Apenas le quedaban fuerzas para seguir. No llevaba nada consigo que le permitiera erigir allí arriba una cruz. Estaba solo; los vapores le asfixiaban; su vista se nublaba; tenía náuseas. Se descolgó hasta una pequeña lengua de tierra que avanzaba sobre las mismas fauces del cráter. Tanteó antes si se hundía bajo sus pies. Se arrastró hacia delante para asomarse sobre el borde del terrible cráter, donde pa­recía estar el caos en ebullición. En efecto, el padre Vulcano hoy tra­bajaba de veras en su fragua. A un lado había una piedra arenisca en equilibrio. Ordaz la arañó y la superficie brilló con un color obs­curo. Con sus últimas fuerzas dibujó el signo de la cruz sobre aque­lla piedra con ayuda de su lanza. Después hizo lo que habían aprendido de Colón todos los demás conquistadores: Tomó posesión del monte y del cráter con todos los tesoros que pudieran contener en nombre de Don Carlos de Austria y de España.

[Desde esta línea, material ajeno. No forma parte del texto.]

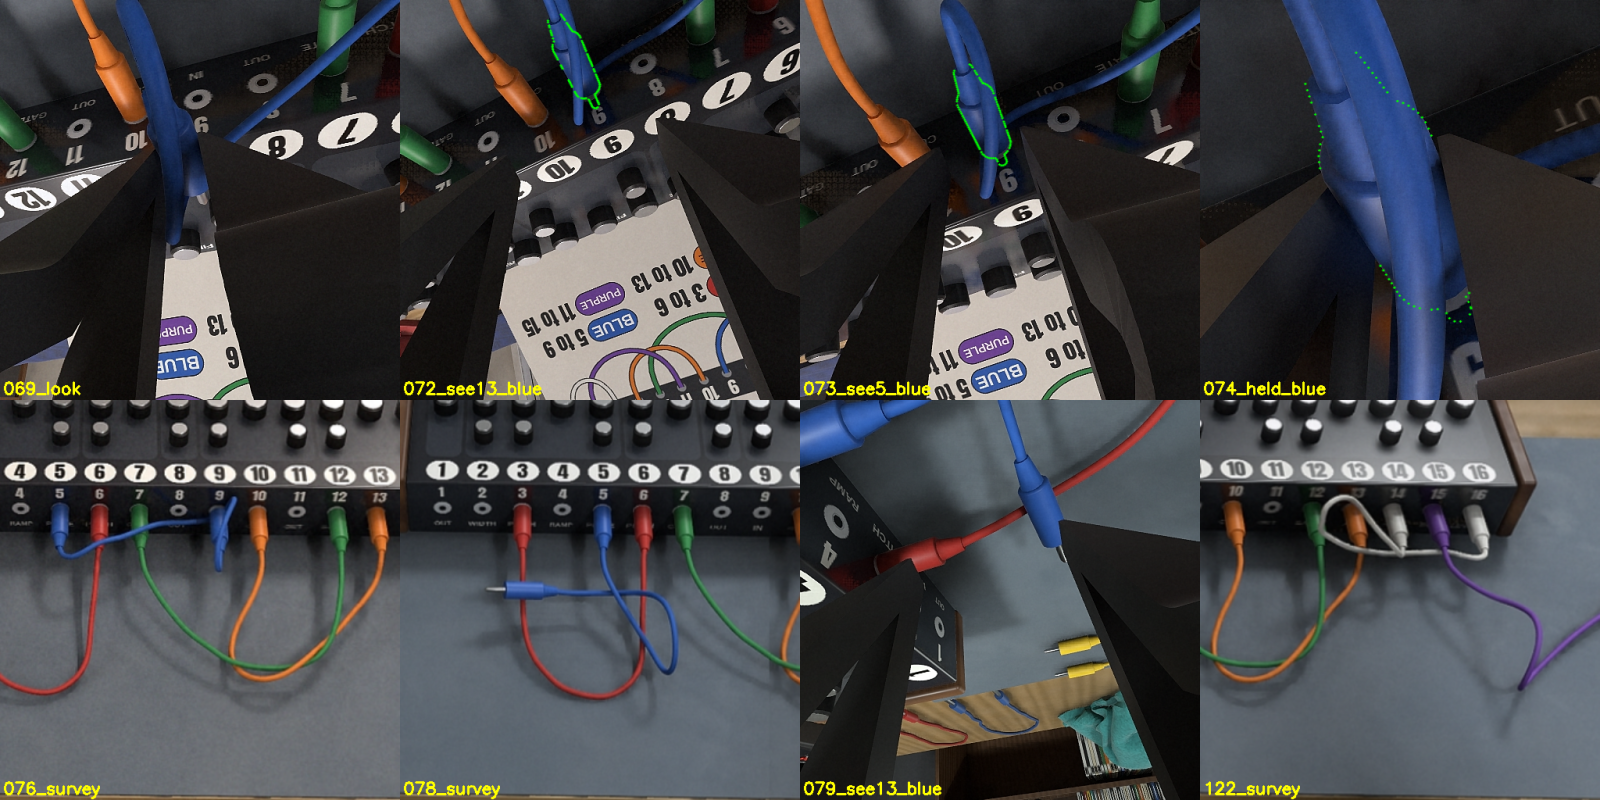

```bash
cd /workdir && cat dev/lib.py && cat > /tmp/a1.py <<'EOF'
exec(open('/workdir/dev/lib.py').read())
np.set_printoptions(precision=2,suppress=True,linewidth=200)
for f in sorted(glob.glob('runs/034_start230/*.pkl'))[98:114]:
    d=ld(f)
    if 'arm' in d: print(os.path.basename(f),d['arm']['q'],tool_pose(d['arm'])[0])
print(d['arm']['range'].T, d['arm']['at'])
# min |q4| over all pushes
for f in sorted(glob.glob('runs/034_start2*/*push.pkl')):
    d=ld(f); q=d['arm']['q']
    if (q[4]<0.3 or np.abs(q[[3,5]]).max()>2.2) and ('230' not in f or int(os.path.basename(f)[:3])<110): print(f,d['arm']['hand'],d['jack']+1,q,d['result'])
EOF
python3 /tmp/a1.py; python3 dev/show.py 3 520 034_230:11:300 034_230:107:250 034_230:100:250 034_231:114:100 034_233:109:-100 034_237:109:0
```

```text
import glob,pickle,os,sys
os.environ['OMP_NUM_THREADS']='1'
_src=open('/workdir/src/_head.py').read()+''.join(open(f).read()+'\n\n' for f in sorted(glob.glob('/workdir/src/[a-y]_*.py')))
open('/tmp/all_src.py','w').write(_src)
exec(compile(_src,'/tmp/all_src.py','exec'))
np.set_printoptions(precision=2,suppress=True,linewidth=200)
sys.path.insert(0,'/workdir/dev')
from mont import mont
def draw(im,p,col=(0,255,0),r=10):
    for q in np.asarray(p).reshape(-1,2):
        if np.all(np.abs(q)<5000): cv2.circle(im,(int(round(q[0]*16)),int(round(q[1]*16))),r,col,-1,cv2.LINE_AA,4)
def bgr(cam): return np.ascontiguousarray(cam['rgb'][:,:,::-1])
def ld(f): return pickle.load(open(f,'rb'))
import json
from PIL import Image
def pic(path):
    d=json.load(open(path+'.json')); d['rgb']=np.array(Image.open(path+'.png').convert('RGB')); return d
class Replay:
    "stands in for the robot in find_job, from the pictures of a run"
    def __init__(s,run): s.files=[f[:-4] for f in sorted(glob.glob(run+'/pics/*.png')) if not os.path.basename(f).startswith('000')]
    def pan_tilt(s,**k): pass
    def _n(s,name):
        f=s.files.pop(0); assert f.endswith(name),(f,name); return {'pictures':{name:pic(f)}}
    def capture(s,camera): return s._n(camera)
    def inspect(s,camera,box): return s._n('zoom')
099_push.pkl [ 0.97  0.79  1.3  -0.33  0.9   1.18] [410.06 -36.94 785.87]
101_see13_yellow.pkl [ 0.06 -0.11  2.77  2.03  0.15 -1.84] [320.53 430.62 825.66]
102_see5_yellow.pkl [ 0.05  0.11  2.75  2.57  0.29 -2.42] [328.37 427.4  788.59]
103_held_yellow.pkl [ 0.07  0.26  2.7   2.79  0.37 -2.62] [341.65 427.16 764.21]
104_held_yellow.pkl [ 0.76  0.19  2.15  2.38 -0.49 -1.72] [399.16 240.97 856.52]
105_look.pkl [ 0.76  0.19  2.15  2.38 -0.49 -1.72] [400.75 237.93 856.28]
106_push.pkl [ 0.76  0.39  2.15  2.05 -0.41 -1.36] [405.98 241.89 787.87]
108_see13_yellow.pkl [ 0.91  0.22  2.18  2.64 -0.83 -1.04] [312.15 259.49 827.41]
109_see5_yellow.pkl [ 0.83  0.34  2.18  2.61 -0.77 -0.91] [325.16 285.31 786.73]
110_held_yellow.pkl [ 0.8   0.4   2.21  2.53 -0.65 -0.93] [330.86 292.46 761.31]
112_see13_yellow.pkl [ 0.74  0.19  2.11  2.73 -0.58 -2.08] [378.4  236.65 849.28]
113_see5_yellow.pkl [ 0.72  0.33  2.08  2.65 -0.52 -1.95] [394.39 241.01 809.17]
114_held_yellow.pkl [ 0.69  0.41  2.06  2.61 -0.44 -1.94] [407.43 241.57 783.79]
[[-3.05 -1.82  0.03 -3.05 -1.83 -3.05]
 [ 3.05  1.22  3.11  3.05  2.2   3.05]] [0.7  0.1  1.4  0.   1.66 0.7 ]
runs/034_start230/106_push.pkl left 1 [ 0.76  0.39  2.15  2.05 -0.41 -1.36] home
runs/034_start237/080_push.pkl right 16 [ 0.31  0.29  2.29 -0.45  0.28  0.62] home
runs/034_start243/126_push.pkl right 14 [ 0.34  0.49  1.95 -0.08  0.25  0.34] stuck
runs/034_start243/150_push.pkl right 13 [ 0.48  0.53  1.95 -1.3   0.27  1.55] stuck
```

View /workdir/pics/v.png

Para regresar hubo de dejarse guiar por sus propias huellas. Trabajaba su instinto. Sus pisadas habían quedado grabadas en la nieve, en la lava, en el hielo. De vez en cuando debía detenerse. Ahora se le había despertado el ansia de volver con los suyos, contar todo lo que había visto... volver a su casa... salir de este infierno... ¡Ma­dre!... ¡Madre!... Cien veces llevó el dedo al gatillo del mosquete para pedir auxilio... pero sabía que el hacer eso era lo mismo que rendirse. Significaba que un hidalgo se daba por vencido... ¿Anun­ciaba el cielo tormenta o crepúsculo? El aire parecía fragmentarse en átomos. Todo le pesaba y le aplastaba. Grande era la tentación de arrojar todo lo que llevaba encima..., pero si tiraba la vasija con aquel metal- ¿dónde está la prueba, don Diego? - habrían de decirle. Le parecía oír ya la burlona voz de Cortés:
-¿Habéis echado un sueñecito a la sombra, señor?

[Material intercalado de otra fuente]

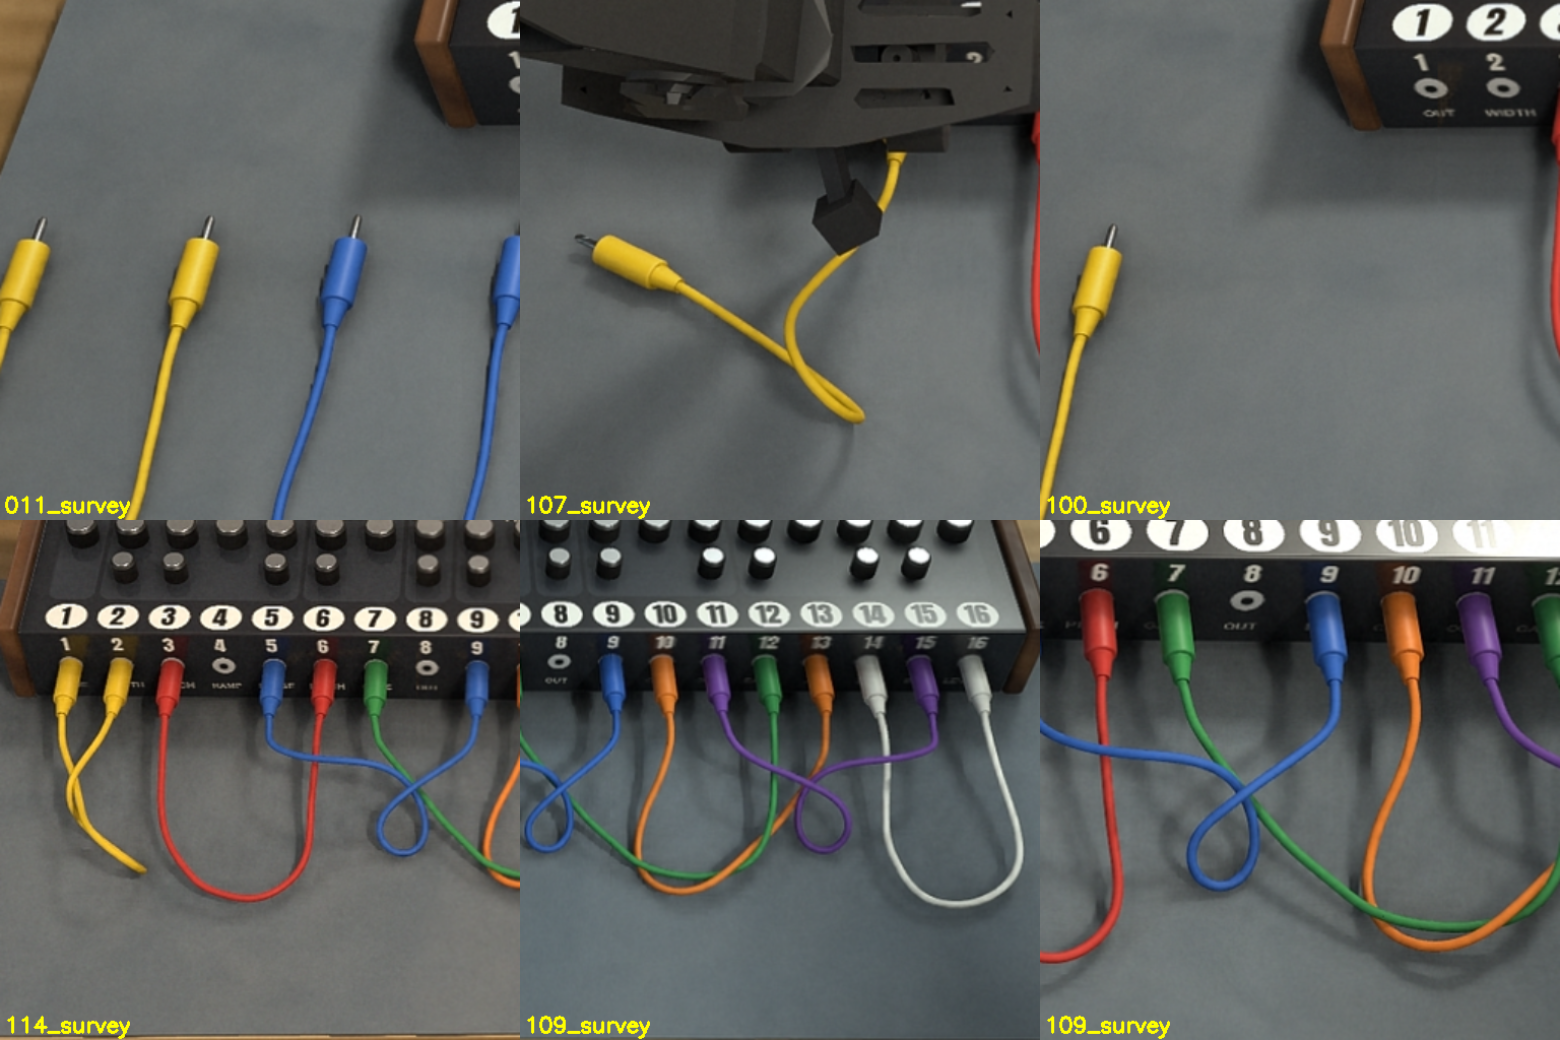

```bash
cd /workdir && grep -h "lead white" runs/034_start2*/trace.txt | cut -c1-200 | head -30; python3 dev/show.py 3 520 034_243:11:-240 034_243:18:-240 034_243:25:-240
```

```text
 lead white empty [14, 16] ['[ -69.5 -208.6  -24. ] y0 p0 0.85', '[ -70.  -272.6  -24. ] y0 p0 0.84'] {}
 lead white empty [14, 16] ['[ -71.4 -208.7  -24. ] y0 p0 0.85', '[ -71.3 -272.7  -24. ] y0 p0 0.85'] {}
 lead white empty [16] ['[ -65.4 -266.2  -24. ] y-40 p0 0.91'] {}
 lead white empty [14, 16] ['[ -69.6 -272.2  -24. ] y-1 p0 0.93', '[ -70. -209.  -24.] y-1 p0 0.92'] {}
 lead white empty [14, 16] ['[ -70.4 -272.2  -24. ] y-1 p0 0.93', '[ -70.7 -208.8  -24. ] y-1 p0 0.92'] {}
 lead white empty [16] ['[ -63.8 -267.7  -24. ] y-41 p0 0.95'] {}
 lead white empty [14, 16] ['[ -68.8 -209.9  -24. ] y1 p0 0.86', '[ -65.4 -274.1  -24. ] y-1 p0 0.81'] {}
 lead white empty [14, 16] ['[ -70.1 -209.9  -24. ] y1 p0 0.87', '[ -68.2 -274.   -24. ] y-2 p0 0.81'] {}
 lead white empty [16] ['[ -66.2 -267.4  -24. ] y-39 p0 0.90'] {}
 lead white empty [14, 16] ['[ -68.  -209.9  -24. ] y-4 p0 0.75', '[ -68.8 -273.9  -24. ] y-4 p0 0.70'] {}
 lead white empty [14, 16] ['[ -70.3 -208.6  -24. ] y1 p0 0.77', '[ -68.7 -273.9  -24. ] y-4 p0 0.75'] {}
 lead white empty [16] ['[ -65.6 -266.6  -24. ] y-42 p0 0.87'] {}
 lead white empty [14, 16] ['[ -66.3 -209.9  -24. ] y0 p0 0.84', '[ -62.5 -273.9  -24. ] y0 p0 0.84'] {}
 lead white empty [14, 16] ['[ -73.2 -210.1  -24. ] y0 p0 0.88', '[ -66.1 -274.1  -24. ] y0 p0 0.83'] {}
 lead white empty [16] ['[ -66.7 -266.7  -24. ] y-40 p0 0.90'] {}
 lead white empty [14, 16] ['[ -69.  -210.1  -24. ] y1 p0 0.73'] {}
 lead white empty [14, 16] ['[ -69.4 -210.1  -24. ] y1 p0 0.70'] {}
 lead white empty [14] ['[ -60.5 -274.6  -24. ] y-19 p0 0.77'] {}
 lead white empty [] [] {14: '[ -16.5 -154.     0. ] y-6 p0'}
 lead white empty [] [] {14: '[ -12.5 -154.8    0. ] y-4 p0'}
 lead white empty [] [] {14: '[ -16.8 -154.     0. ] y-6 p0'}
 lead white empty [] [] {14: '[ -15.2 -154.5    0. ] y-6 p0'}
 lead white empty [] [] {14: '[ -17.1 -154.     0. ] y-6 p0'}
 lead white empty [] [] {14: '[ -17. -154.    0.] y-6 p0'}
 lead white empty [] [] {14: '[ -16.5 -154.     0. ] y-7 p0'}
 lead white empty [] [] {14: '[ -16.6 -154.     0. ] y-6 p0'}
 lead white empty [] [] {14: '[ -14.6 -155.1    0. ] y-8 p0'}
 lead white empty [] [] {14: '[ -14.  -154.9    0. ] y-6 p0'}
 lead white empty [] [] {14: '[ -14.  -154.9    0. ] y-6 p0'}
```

Eso era su única prueba. No; debía seguir arrastrándose apoyán­dose en la lanza... así que nada arrojó lejos de sí ni tampoco pidió auxilio alguno. Fuese descolgando montaña abajo; parecía enveje­cido; sobre su barba llevaba flores de azufre y la escarcha daba a su tez un color cerúleo. Sus dientes castañeteaban de frío. Por fin des­cubrió a los soldados que precisamente se ocupaban en aquel mo­mento de encender una hoguera con las lanzas, algunas ramas y al­gún musgo para hacer así una señal con que guiarlo. Ordaz se ende­rezó; era el Caballero del Espíritu Santo, Diego de Ordaz, uno de los muchos miles de nobles castellanos. Sus vestidos estaban mojados por la nieve y desgarrados; sus pies iban envueltos con pedazos de tela, pues su calzado quedó arriba destrozado. Pero se había ende­rezado, extendió su lanza con la vasija atada a la punta y allí medio se derrumbó... y quedó silencioso.